In the thrall of anti-regulation zealots like Americans for the Prosperous, West Virginia politicians neglected to protect citizens, refused to attempt to prevent corporations from sickening and even killing West Virginians.
Federal officials warned West Virginia long before the Freedom Industries incident. In fact, the U.S. Chemical Safety Board cautioned West Virginia twice in the past five years, both times after chemical plant workers died. The board urged the state to regulate chemical facilities, a role Congress denied the U.S. Environmental Protection Agency. The EPA may inspect only above-ground oil tanks. The U.S. Occupational Safety and Health Administration (OSHA) could review for worker safety. But an inadequate budget means OSHA can examine each workplace only once every 100 years.
In 2008, an explosion at Bayer CropScience, in Institute, W.Va. killed two workers and sickened six volunteer firefighters. The plant made the same chemical that killed 10,000 and injured 500,000 in Bhopal, India in 1984 after a Union Carbide pesticide plant released it. In 2010, three serious errors occurred within 33 hours at a DuPont chemical manufacturing plant in Belle, W.Va., including release of a gas used as a chemical weapon in World War I. That killed one worker.
After investigating the Bayer CropScience explosion, the Chemical Safety Board recommended that the West Virginia legislature adopt a regulation plan prepared by People Concerned About Chemical Safety, a state group established after the blast.
People Concerned About Chemical Safety first offered the plan in 2009, and the legislature did nothing. The legislature did nothing again a year later when the Chemical Safety Board issued its Bayer CropScience report. And it did nothing once more in response to the death at DuPont.
Maya Nye, president of People Concerned About Chemical Safety, explained to a New York Times reporter why the legislature prostrates itself to industry at the expense of public health: “We are so desperate for jobs in West Virginia, we don’t want to do anything that pushes industry out.”
That’s a fear exploited by groups like Americans for the Prosperous. They promote the idea that if industry can’t operate recklessly, then it will move someplace where it can. Maybe Phopal, India, for example.
This is job creation mythology. It goes like this: industry spawns jobs, so it’s entitled to do whatever it wants. This is a fabrication that Americans for the Prosperous fosters. It’s the opposite of the philosophy that the sweat of workers creates wealth, so workers are entitled to safety on the job, safety for their families in their communities and a reasonable share of the fruits produced by their labor.
While Americans for the Prosperous and its wealthy patrons believe corporations should operate without public oversight, they also think they’re entitled to gorge themselves at the taxpayer-funded trough.
Freedom Industries is the perfect example.
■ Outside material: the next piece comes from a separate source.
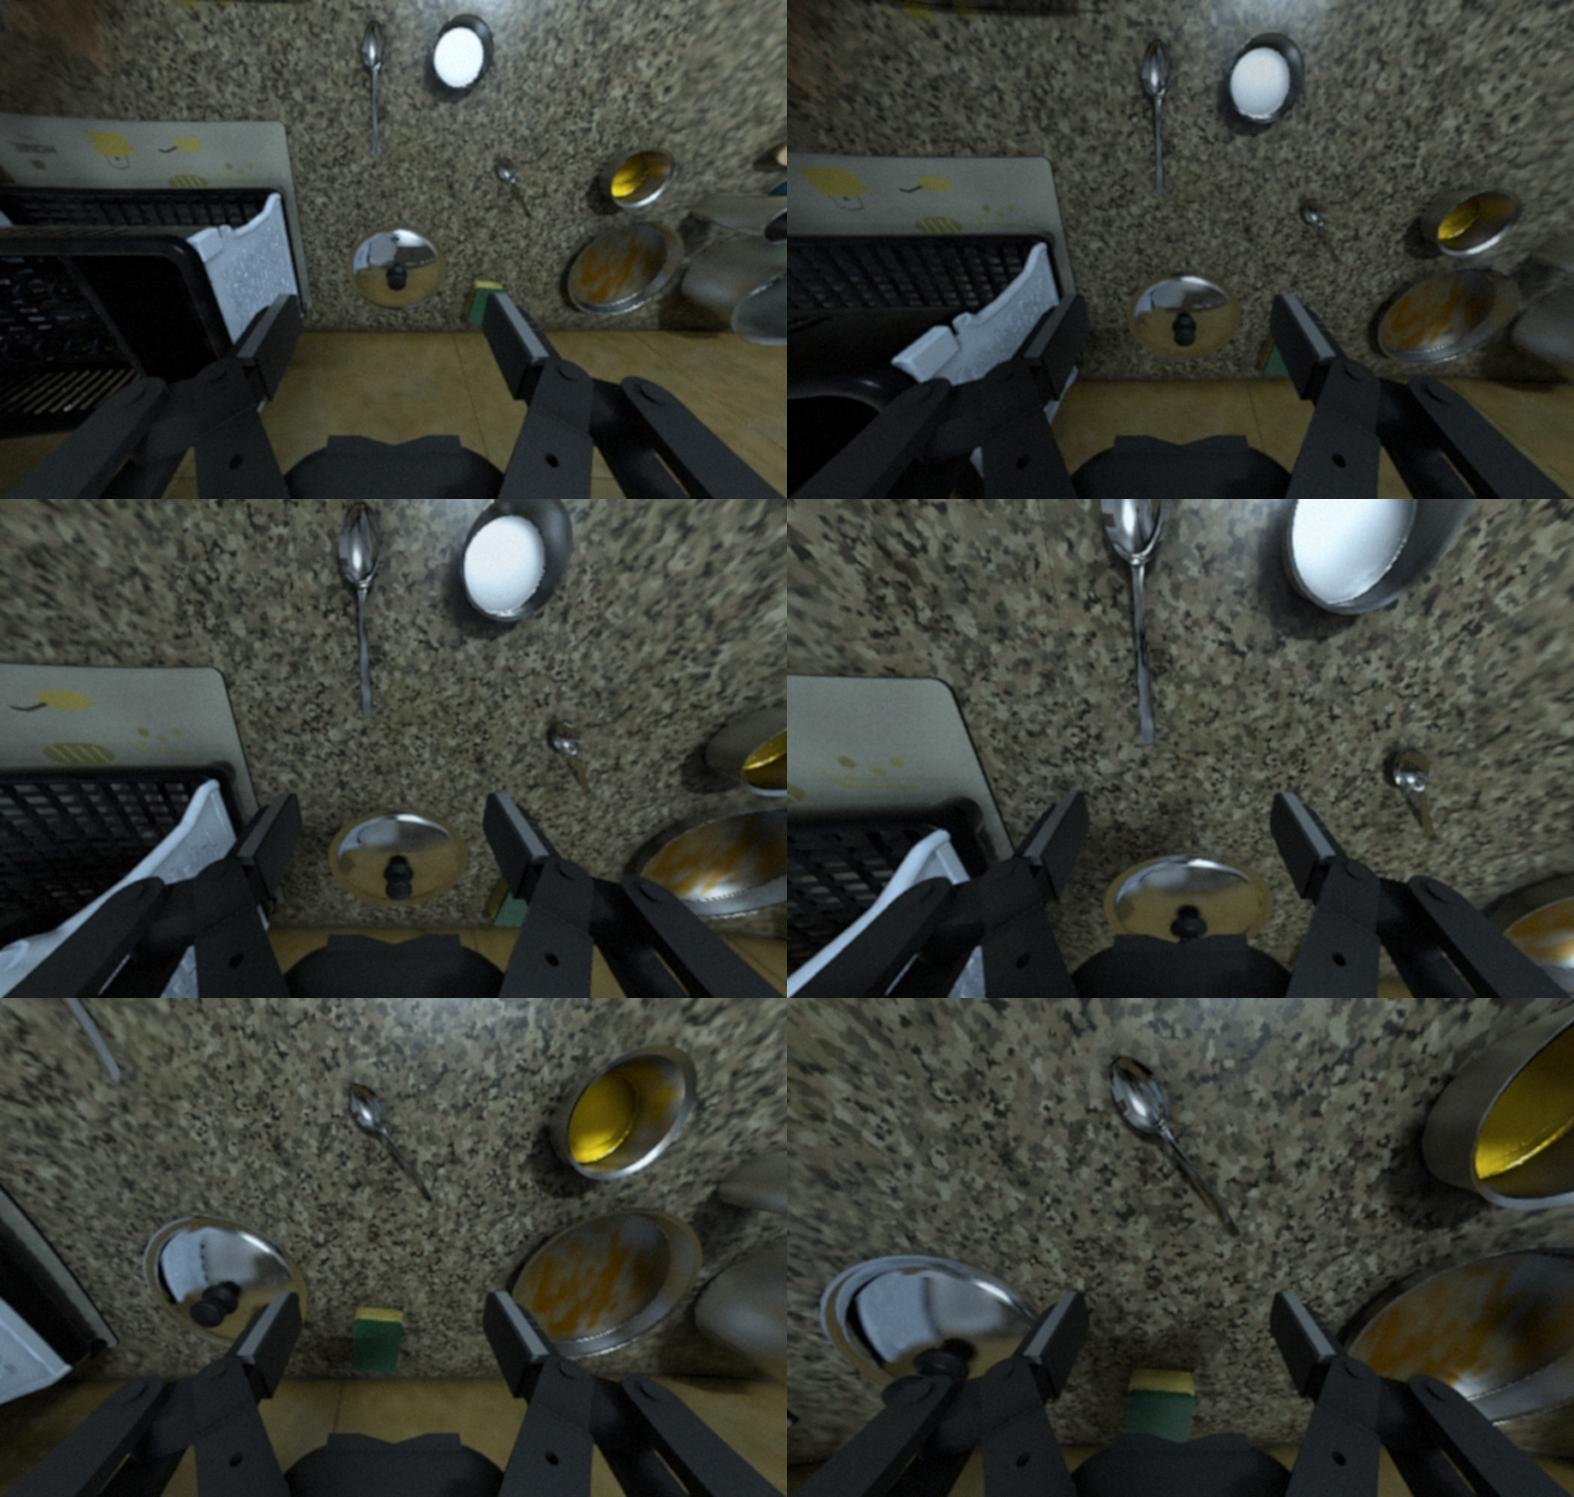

In 2009, a silt build up on the Elk River threatened to close Freedom’s main transportation route for the chemicals at its Etowah Terminal, the one that spewed poison earlier this month. Taxpayers came to the rescue with $400,000 from President Obama’s stimulus package paying for dredging by the U.S. Army Corps of Engineers.
Americans for the Prosperous opposed the stimulus, but its corporate backers felt entitled to grab all the tax dollars they could from that pot.
Nothing says entitlement of the wealthy better than the two guys listed on the incorporation papers for Freedom Industries. They are Gary Southern and Carl Lemley Kennedy II.
In 1987, Kennedy pleaded guilty to selling cocaine. In West Virginia, apparently, a convicted cocaine pusher is free to move on to peddling deadly industrial chemicals. Kennedy and Southern incorporated Freedom in 1992.
In 2006, Kennedy pleaded guilty to tax evasion and failure to pay to the government $1 million in taxes he’d withheld from Freedom workers’ paychecks. Apparently, he felt he was entitled to pocket that money.
Meanwhile, at a press conference following the river contamination, Southern said he was sorry for the “unfortunate” incident that disrupted “everybody’s daily life.” Those “disruptions” included more than 150 people sickened and 10 hospitalized. They include people living in fear because they drank the water or bathed their children in it before the warning. They include West Virginians enduring a week without tap water and businesses and schools shut down.
But, hey, Southern felt he was entitled to rest up after the little dust up. He told reporters, “It has been an extremely long day. I’m having trouble talking at the moment. I would appreciate it if we could wrap this thing up.”
Here’s something else Americans for the Prosperous feels that Southern and every other fat cat corporate executive is entitled to: life without worry that the government will respond to such a disaster by instituting regulations to prevent it from happening again.
GOP Speaker of the House John Boehner immediately offered executives that assurance, promising no new federal regulations and blaming the disaster not on recklessness by a chemical corporation but on the very federal agencies that Boehner had ensured are underfunded and understaffed.
Boehner’s message to West Virginians: “Let them drink bottled water.”